Nerja has around 16 kilometers of beaches, with soft sand and clear blue water. All major water sports are available water skiing, scuba diving sailing and fishing. The town is flanked by mountain ranges of Sierra Almijara, to the east. Nerja fortunately has managed to avoid the concrete high-rise apartment blocks which have been the inevitable result of the tourist boom in some coastal resorts. The old quarter of the town is virtually unchanged with narrow winding streets and whitewashed houses with wrought iron terraces overflowing with flowers. The Balcony of Europe in the center of Nerja is a fantastic promenade once the site of a great Moorish castle, with panoramic views of the Mediterranean and the small coves and beaches below. There are plenty of restaurants and cafes here to choose from, and the visitor can hire a horse-drawn carriage to explore the most romantic corner of the town. Cuisine includes several specialties including De La Doncella (red mullet) and pescaito frito (fried fish) and ranging from top international cuisine Nerja's most spectacular attraction is undoubtedly its fascinating caves located just three kilometers from the centre of town. They include archaeological treasures such as paintings over 20,000 years old and other pre-historic remains. One of the enormous natural caverns has been transformed into a concert hall, where many performances are staged during the summer. Nerja is 50 km from Malaga connected to the western end of the Costa del Sol by a dual carriage motorway. The journey from Marbella takes about an hour, while travelling from Málaga takes around half an hou. to some of the most beautiful parts of Spain.

Torre del Mar
Torre del Mar has a lot of atmosphere and local flavor with numerous shops including some very good fish and seafood restaurants and bars.
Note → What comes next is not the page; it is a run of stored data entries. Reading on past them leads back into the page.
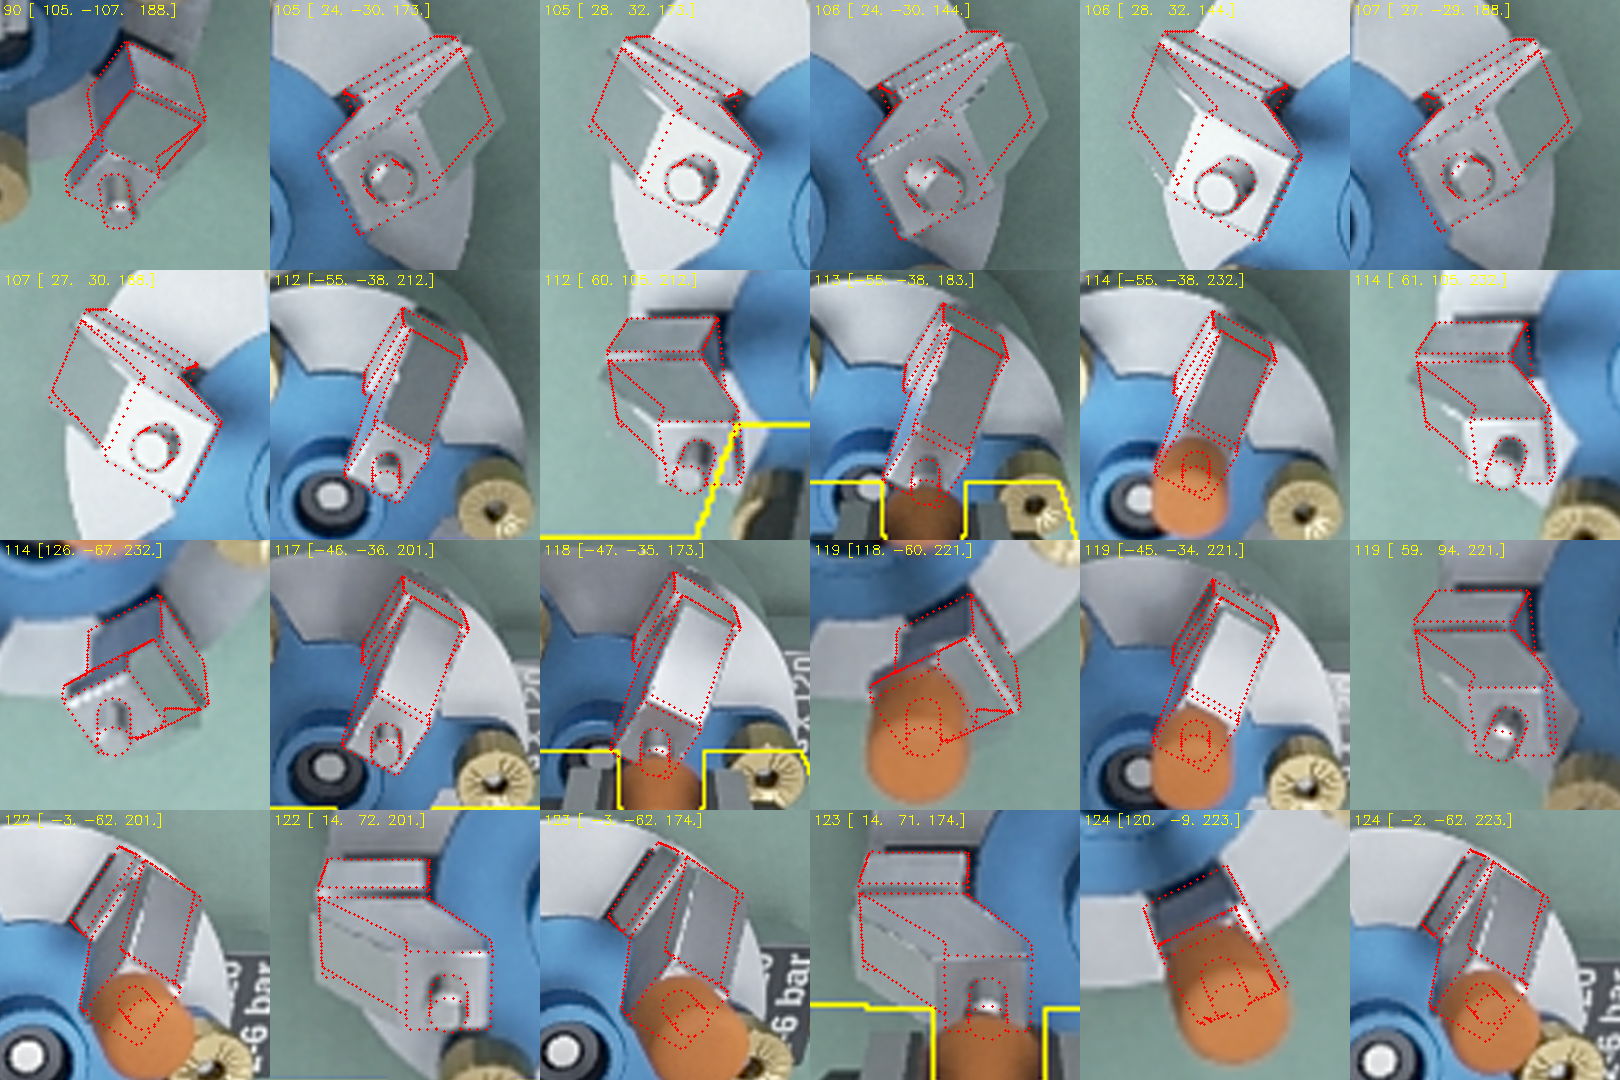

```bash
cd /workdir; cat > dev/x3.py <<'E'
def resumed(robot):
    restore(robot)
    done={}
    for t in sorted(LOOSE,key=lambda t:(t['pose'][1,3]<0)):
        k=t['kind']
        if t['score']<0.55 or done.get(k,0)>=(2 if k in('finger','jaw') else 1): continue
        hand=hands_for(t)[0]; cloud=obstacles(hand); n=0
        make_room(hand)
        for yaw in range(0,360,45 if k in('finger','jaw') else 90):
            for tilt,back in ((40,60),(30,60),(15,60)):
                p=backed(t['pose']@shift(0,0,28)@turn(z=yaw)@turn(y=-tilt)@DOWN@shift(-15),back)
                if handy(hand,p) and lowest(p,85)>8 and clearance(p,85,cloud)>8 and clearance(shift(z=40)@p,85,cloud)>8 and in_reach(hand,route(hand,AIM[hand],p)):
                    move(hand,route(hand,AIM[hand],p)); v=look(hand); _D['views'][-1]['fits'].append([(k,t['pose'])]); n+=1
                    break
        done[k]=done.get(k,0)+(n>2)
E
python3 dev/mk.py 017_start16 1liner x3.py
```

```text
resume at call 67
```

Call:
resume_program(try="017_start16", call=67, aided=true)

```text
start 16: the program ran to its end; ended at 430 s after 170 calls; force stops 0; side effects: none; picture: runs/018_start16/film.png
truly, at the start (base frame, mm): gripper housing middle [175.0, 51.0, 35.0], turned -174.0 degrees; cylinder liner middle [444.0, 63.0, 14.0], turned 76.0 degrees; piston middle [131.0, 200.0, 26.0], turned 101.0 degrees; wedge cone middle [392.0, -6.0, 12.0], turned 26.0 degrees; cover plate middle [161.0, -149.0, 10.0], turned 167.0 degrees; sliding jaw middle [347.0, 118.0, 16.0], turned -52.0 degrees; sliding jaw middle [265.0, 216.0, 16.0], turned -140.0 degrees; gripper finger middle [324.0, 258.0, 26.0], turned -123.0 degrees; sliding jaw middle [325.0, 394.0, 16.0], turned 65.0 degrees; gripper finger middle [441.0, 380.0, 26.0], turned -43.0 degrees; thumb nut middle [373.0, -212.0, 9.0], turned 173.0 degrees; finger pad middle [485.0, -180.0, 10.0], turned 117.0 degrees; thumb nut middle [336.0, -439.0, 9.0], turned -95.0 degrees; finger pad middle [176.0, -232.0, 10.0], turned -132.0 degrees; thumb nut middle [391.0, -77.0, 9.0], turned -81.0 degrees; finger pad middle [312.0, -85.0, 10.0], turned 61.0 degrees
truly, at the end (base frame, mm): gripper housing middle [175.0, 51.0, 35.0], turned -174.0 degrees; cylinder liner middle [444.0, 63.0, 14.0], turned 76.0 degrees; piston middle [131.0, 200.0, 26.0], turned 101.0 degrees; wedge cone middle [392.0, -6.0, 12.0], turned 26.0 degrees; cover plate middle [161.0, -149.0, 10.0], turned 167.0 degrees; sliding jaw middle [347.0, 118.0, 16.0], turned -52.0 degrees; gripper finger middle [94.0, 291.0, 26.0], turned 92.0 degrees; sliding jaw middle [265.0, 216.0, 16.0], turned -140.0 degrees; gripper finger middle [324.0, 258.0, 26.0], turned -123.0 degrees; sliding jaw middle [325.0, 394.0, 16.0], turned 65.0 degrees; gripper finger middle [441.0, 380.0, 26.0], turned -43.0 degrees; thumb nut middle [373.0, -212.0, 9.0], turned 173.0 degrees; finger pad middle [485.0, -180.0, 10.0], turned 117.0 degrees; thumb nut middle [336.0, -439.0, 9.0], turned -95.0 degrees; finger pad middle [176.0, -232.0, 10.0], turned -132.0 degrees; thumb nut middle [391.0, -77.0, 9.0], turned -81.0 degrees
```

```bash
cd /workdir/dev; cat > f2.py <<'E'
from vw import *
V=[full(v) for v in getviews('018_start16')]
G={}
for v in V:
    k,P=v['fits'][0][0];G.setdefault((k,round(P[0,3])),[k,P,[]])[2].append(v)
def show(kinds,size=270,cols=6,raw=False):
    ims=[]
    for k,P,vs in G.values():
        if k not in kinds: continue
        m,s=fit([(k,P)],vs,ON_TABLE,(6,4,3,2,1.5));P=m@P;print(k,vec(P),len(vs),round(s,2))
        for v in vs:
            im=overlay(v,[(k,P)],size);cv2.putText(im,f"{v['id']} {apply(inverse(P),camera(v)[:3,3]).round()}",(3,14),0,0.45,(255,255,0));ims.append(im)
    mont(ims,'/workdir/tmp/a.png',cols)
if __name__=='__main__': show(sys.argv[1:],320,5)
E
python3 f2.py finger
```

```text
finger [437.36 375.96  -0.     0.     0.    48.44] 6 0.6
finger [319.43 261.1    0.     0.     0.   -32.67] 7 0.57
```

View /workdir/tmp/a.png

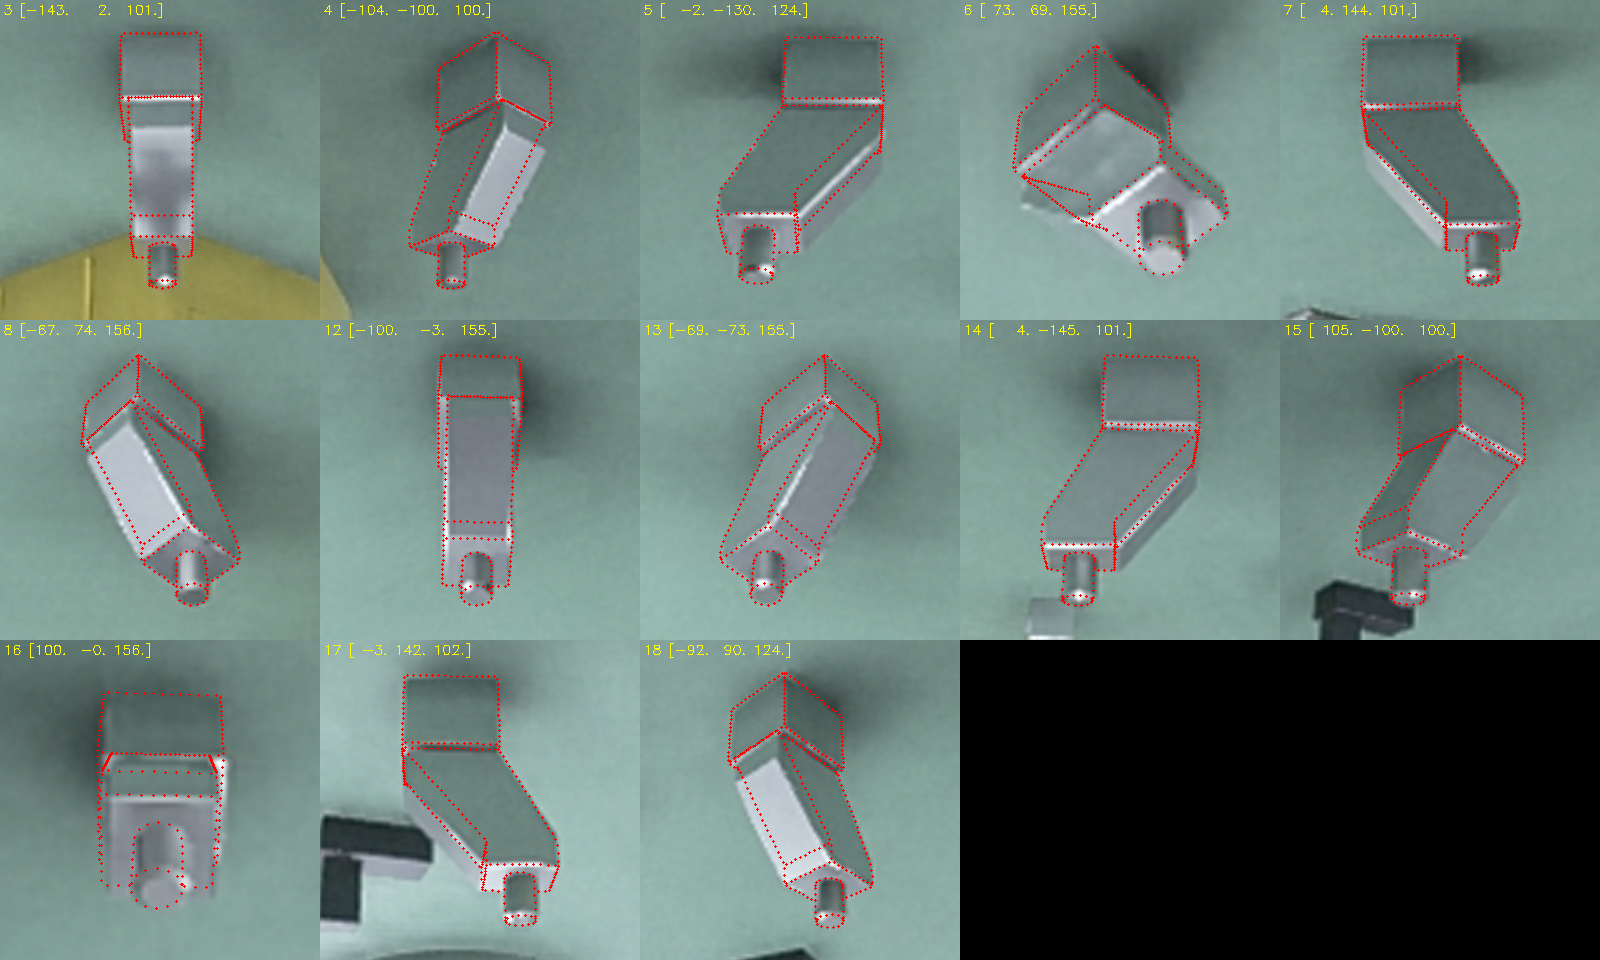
A 500 metre seafront stretch, called El Copo, is a continual line of bars and discotheques which are open until 6.00h every morning in the summer and at weekends during the winter. Along an adjoining stretch of the seafront there is a summer night market open until 3.00h every morning. In July and August the town is a great holiday venue. The origins of Torre del Mar go back to at least the Phoenicians - sites discovered include an 8th century BC 'Town of Toscanos' where there are remains of fish factories, a port and several houses.